Daniel Godfrey 2012 480
IMA chief executive Daniel Godfrey

The Investment Management Association has renamed the absolute return sector the “targeted absolute return sector” following its sector review.

The IMA has defined the targeted absolute return sector as funds managed with the aim of delivering positive returns in any market conditions, but returns are not guaranteed.

Funds in the sector may aim to achieve a return that is more demanding than a “greater than zero after fees objective”.

Funds in the sector must also clearly state the timeframe over which they aim to meet their stated objective to allow the IMA and investors to make a distinction between funds. This timeframe must not be longer than three years.

The IMA says renaming the absolute return sector to the targeted absolute return sector will “ensure there is no doubt that positive returns are a target and not a guarantee.”

The trade body plans to publish data to demonstrate how consistently each fund in the sector has produced positive returns over rolling one year periods. The IMA says its monitoring on a one year basis is separate to the fund’s maximum three year timeframe to meet its objectives.

It says it will monitor the sector to determine whether there should be rules that lead to the exclusion of funds from the sector on historic performance grounds.

The IMA will also create an online filtering tool to help users find and compare similar funds.

The change of name of the sector will come into effect on 1 June. Firms have until 20 May to confirm to the IMA whether they intend to remain within the sector and meet the new requirements or to request a reclassification to a new IMA sector.

IMA chief executive Daniel Godfrey says: “One key purpose of the absolute return sector review was to make sure consumers do not inadvertently perceive there to be some implicit guarantee of positive returns due to the name of the sector.  Adding the ‘targeted’ description to the sector name fulfils this purpose.

“We will continue to keep a close eye on the sector to see whether sub-groups could be created to further refine the value of our sector data for users.  We will also keep a close eye on performance and, should it become necessary, set performance criteria, which could lead to a fund’s expulsion from the sector on performance grounds.  The monitoring we have announced today will be an important tool in this regard.”

In May 2011, after its review of the managed funds sectors, the IMA said it would review the absolute return sector after it reached its third anniversary.
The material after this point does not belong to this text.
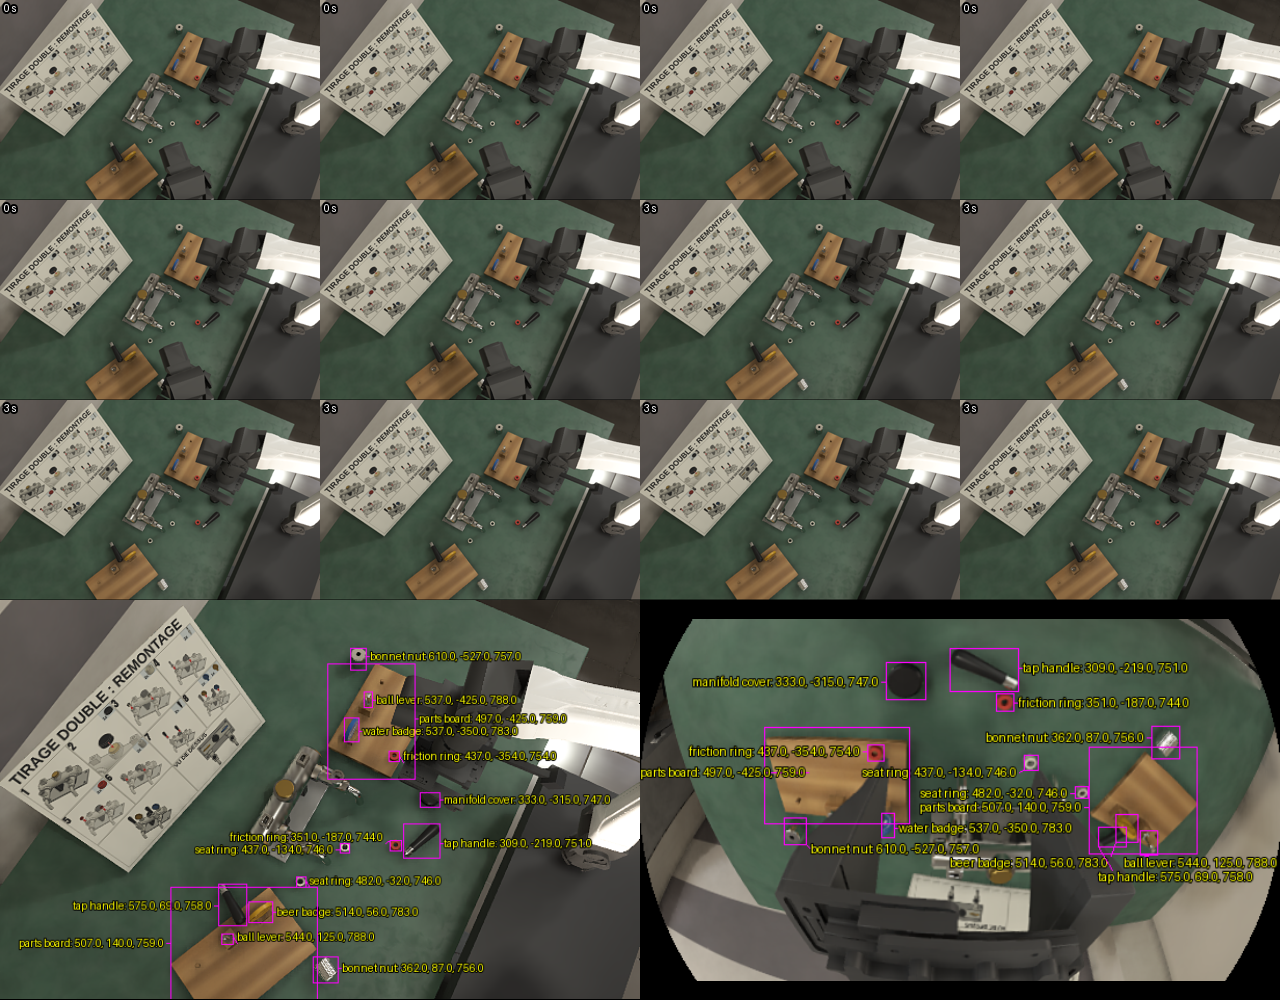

The results were expected at the end of 2011, but this was repeatedly pushed back until now.

In June the trade body outlined three options for the absolute return sector as part of its consultation on the sector’s future.

Options under consideration at the time were to sub-divide the absolute return sector according to which funds were targeting more stable outcomes; sub-dividing the funds by hedge fund-style categories such as long/short or global macro strategies; or to keep the funds within a single sector but rename and redefine it.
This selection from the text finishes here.